The Hollies could have done all sorts of things when facing a situation like this: continued with the pop fodder which thankfully they refused to do, write a load of bland generic pop songs (see 'Write On'), jumped on a disco wagon that was already halfway out the station (see 'Russian Roulette') , nearly give up writing songs entirely in favour of cover ballads that sound like Hollies originals anyway (see '5317704') or gone back to being a full-time covers band (see 'Buddy Holly'). Instead they chose to give us one last great attempt at a classic Hollies album in 'Another Night' for which I'll always be grateful. Now I'd never claim that this album is the best thing The Hollies ever did, even in the 1970s and I have an even softer spot for other neglected gems like 'Butterfly' 'Confessions' and 'Romany' over this record which song for song are even greater and more consistent than this one. 'Another Night' isn't even the last great Hollies record (which is '5317704' by the way, although I'll throw a curveball in there too and say 'Roulette' is an equally strong album though not generally recognised as such). But 'Another Night' is the last time The Hollies seem determined to make a great record rather than getting lucky with other people's songs or making a great record despite oh so many mistakes along the way you wonder what on earth they were thinking ('Wiggle That Wotsit' if you hadn't guessed). Every track on this album is something special. Some more than others it has to be said (the title track is a terrific parody of the sort of thing The Hollies always used to do with ease from a new 'loser' perspective; 'Second Hand Hangups' is simply gorgeous; the unlikely adoption song 'I'm Down' is one of the last times the Hollies were as brave as they were beautiful and 'You Gave Me Life' is alongside '48 Hour Parole' the best Hollies rocker that even fans don't seem to know; the rest of them are merely good rather than excellent) but all of them having something to say and - thanks to classy vocals, strong performances and beautiful production throughout - say it so well. If this is 'losing' (as the first really big Hollies album flop with Clarke in the band) then may this band never win.

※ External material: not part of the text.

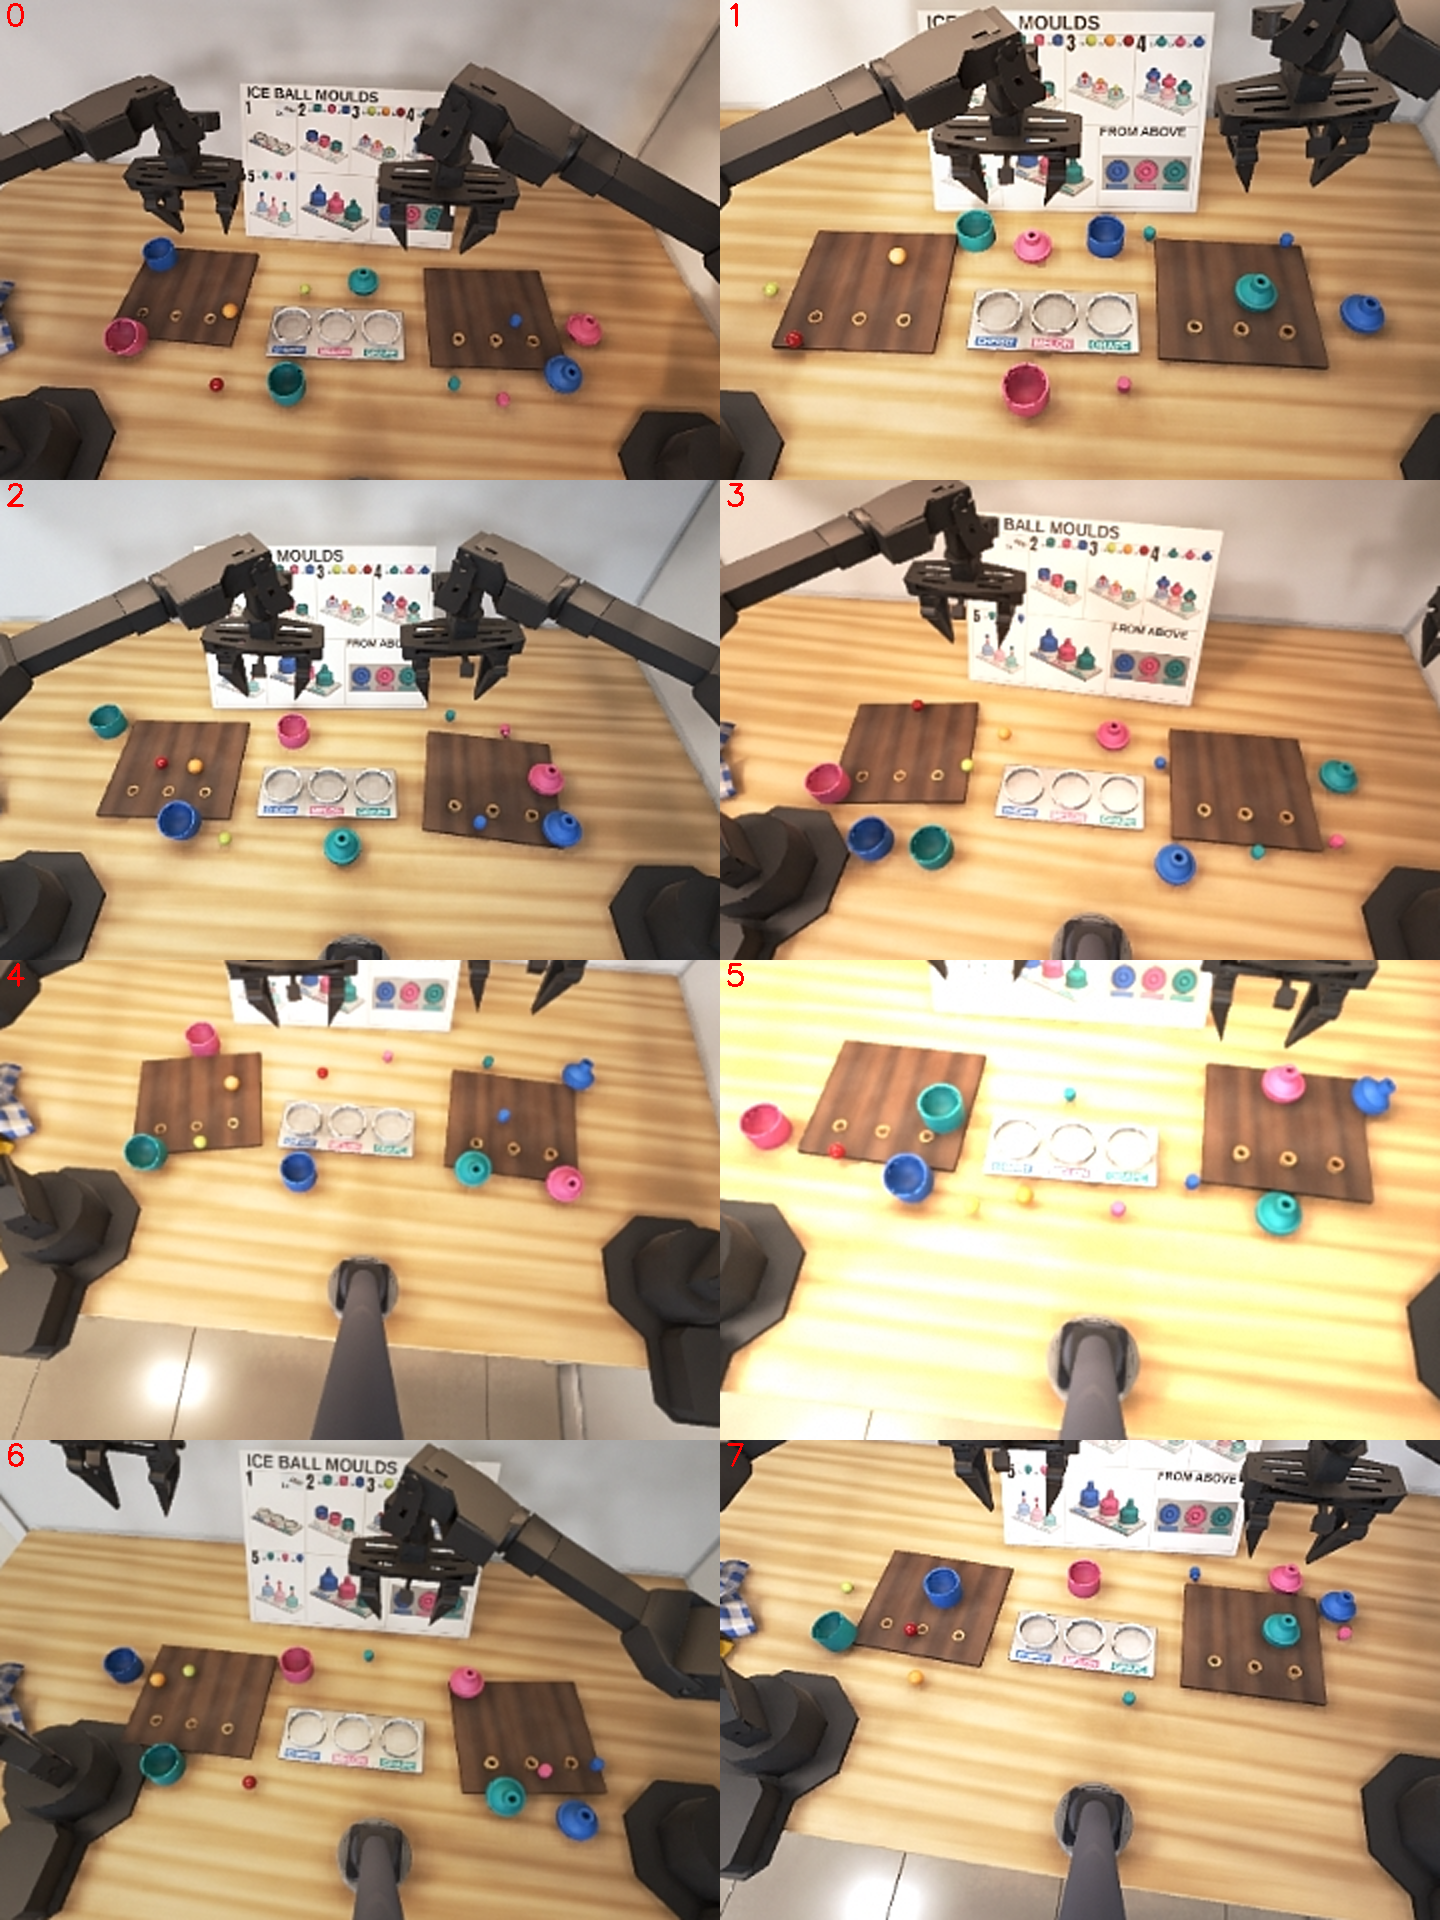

I tell you if The Hollies couldn't get a hit with the title track of 'Another Night' then something was seriously wrong. One of the best of their 'shuffle' songs, it starts off ultra-confident as Clarke stalks the night-clubs 'kicking around' for a hot chick for the night. Hicks' guitars stabs, Elliott's shuffled jazzy drums and some excellent Pete Wingfield piano sound incredibly contemporary, far more so than any Hollies song had been since about 1967. But then the song unravels: it's getting late, Clarke's chat-up lines aren't working and he's facing another Saturday night alone and he's 'losing'. As the song lurches from one minor key crisis to another suddenly the parts of this song sound different: the guitars don't sound like strutting so much as angry outbursts, the keyboard riff sounds haunting rather than jolly and Elliott's drums are now just desperately kicking out in the wilderness, struggling to get by. Like much of the album the narrator reflects on the problems of growing older and reminisces about happier times, drawn to the past when the nightclub DJ 'plays a song from the past I remember'. A touching middle eight has him imagining he's with the girl he's been trying to chat up all night, 'whispering things with my eyes crowd' and the song falls into a comfortably sighing major key. But again comes the rude awakening: 'my fantasy ends - we're not even fri-ennnnds!', that last note falling downwards in a scary parody of the usual trademark Hollies optimism that usually reaches for the sky. A quick Tony Hicks solo that's one of his best later and the narrator is sadly trudging home, having failed to find happiness yet again. One of The Hollies' cleverest ear-catching 'pop' songs, certainly from the 1970s, this song should have been a big hit: instead it stalled at #71 in America and wasn't released at all in the UK.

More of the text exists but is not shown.